Introducing the guidelines, which explain ten "ethical principles" for ministers, imams, and other faith leaders, Julian Bond, director of the Forum, emphasised that they were "pastoral rather than theological". Heather Al-Yousuf, a family specialist in the Forum, and part of the Interfaith Marriage Network, said: "Whatever our theology . . . these relationships are happening. . . When presented by people whose lives are being severely damaged by bad advice and harmful interventions, at a crisis point in their lives, we have to think in terms of the best of our traditions and somehow bring those to bear. . . Caring for people is the ethical bottom line."

The 2001 Census indicated that there were just over 21,000 households in England and Wales with an interfaith marriage. The Forum believes the number to be now much higher.

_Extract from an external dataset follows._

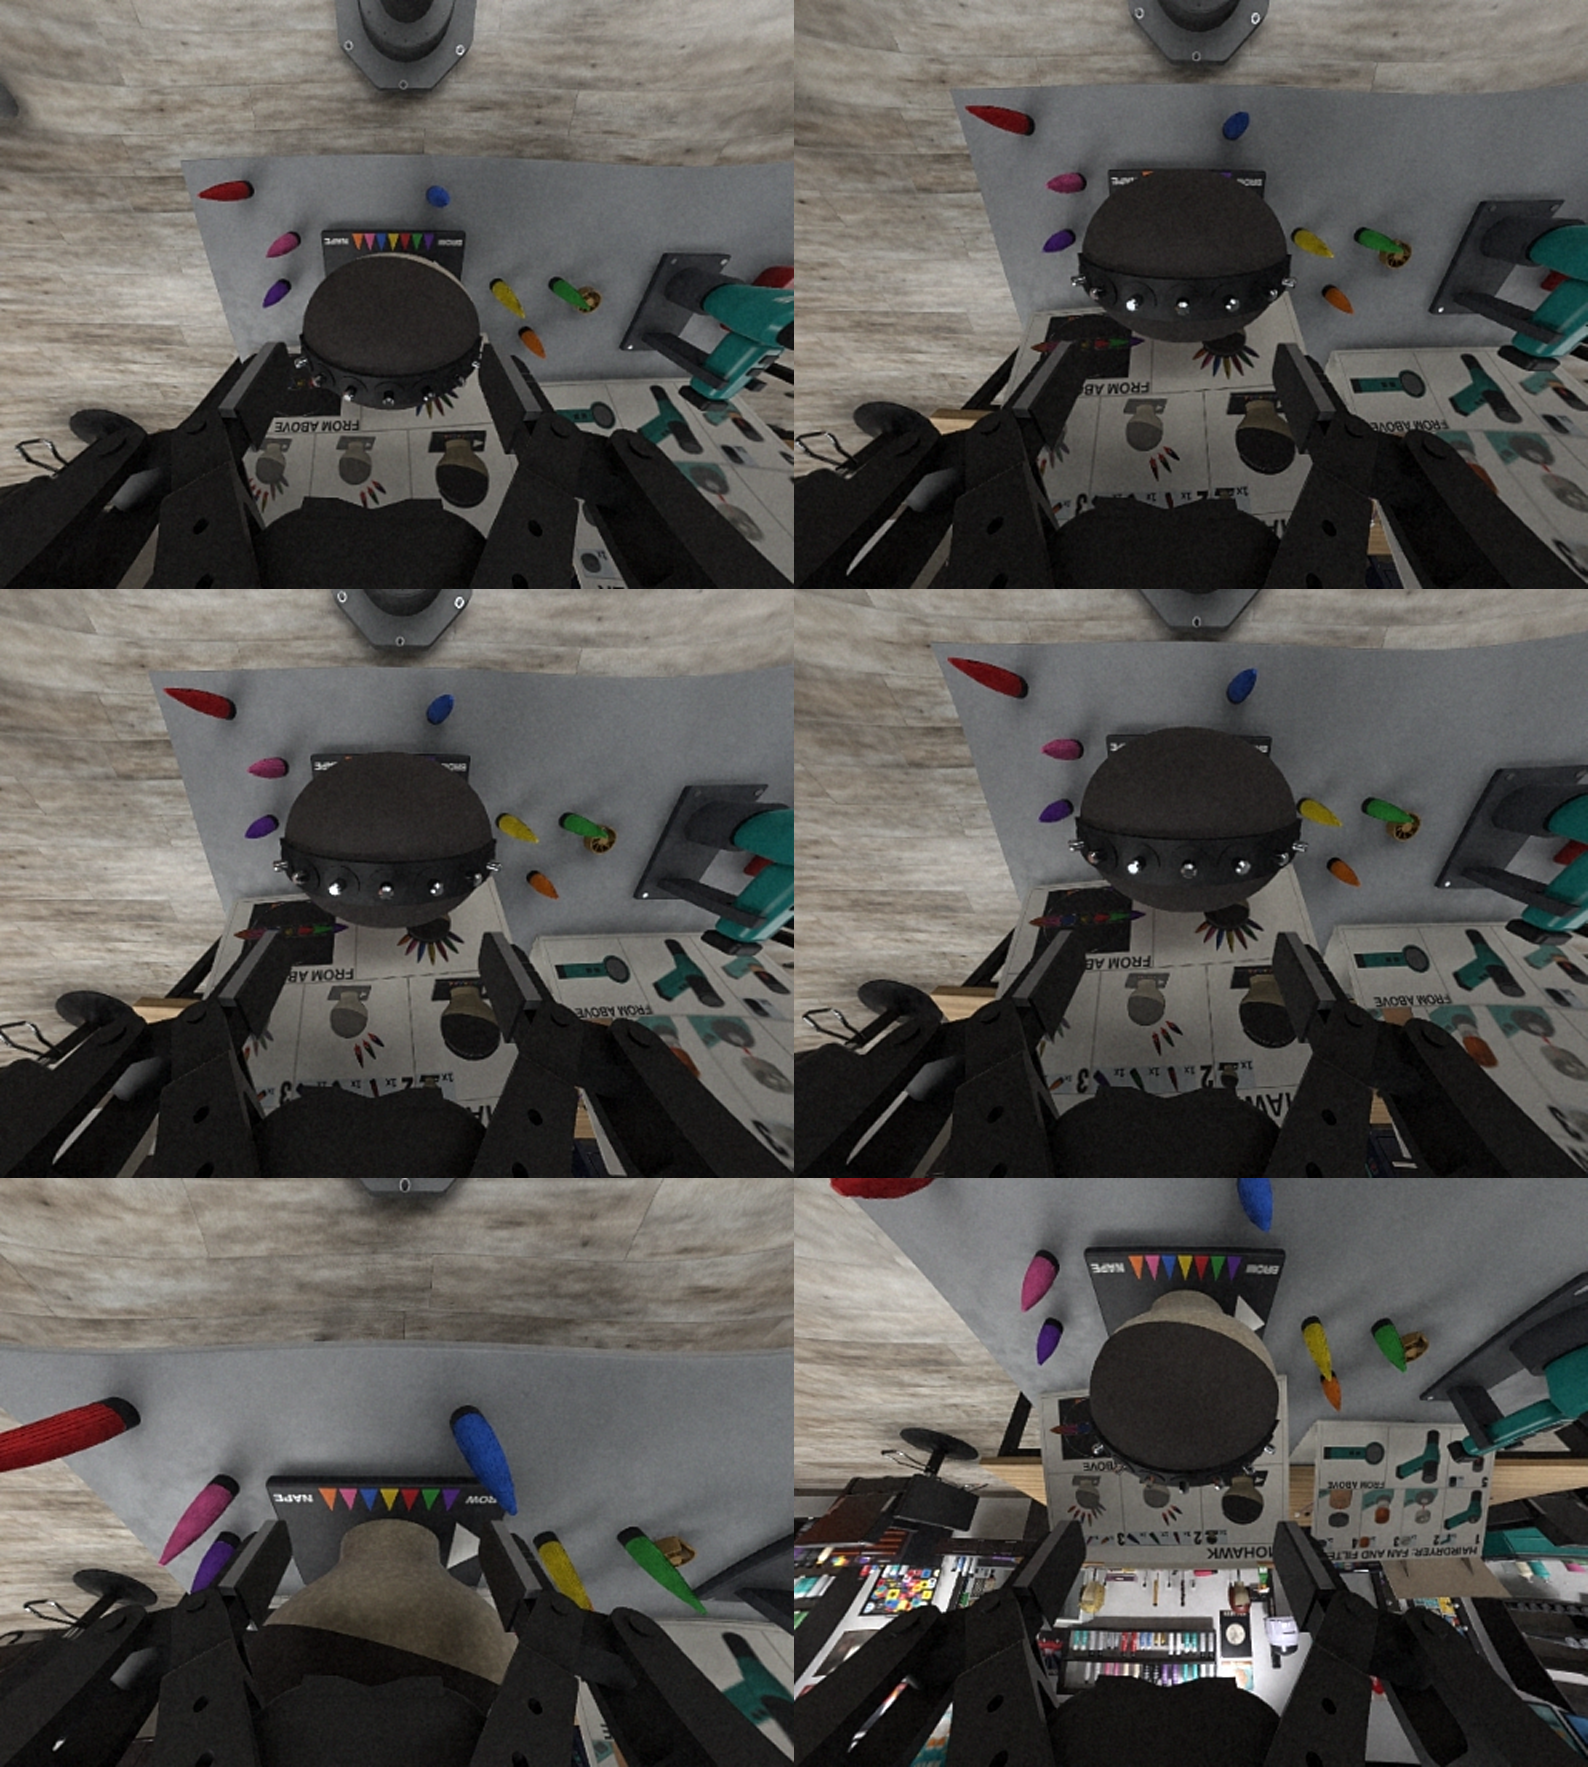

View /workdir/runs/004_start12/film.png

Dr Hasan, an imam and former lecturer in science, engineering, and astronomy, estimated that, out of 100 marriages he had conducted, "about 20-25 per cent involved somebody from another faith."

Toufik Kacimi, president of the Christian Muslim Forum, and CEO of Muslim Welfare House, one of two mosques near Finsbury Park, said that the need for the guidelines was "increasingly there".

Despite the initial focus on pastoral matters, the discussion quickly turned to theology and questions of gender, perhaps foreshadowed by the comment by Rosalind Birtwistle, an Anglican in an interfaith marriage, that: "Faith has a way of somehow bubbling up and presenting itself."

The General Bishop of the Coptic Orthodox Church in the United Kingdom, Bishop Angaelos, said that he hoped that, "in the euphoria of this gathering", it would not be forgotten that "there is a very fluid movement when it is a Christian woman being married to a Muslim man, but not so much the other way."

Mrs Al-Yousuf suggested that "the context of power is important when talking about interfaith marriage," and that "tolerance of individual independence and autonomy" was "something that maybe we can share with the rest of the world".

Mrs Siddique, director of the Islamic Society of Britain, said: "It is standard that what people would say to us is that it is OK for a man to marry a woman who is not a Muslim, but it is not the other way around. . . I do not think we would have been mature enough to bring Muslims together to go beyond that one-liner."

Amra Bone, a member of the Birmingham Central Mosque's sharia tribunal, who provides advice to couples on interfaith marriages, gave examples of the challenges they faced. The guidelines include case studies of couples that illustrate these, as well as examples of successful unions. She spoke of a "minority opinion" among Muslims that the same guidance applies to both women and men, citing a fatwa by Hassan al-Turabi, a religious and Islamist political leader in Sudan.

Dr Hasan said that the "overwhelming view, perhaps 99 per cent", was that Muslim women could not marry outside the faith, but said that "intense discussions" were going on, and pointed to a fatwa issued by leading theologians stating that women who converted to Islam could remain married to a non-Muslim.

By the end of the day, Humera Khan, a founder member of the An-Nisa Society, an organisation managed by women working for Muslim families' welfare, was feeling "quite beleaguered as a Muslim today".

She argued: "The Muslim community is in a crisis. We cannot expect things to be logical, as pastoral services in the Christian community may be. . . Not enough has been said about what is constructive in the community. Muslims are doing many, many good things."

Akeela Ahmed, a Muslim family specialist in the Forum, concluded: "There are so many good things about the Muslim community, and one is that we are able to talk about [the guidelines] today, when perhaps ten years ago we might not have been able to."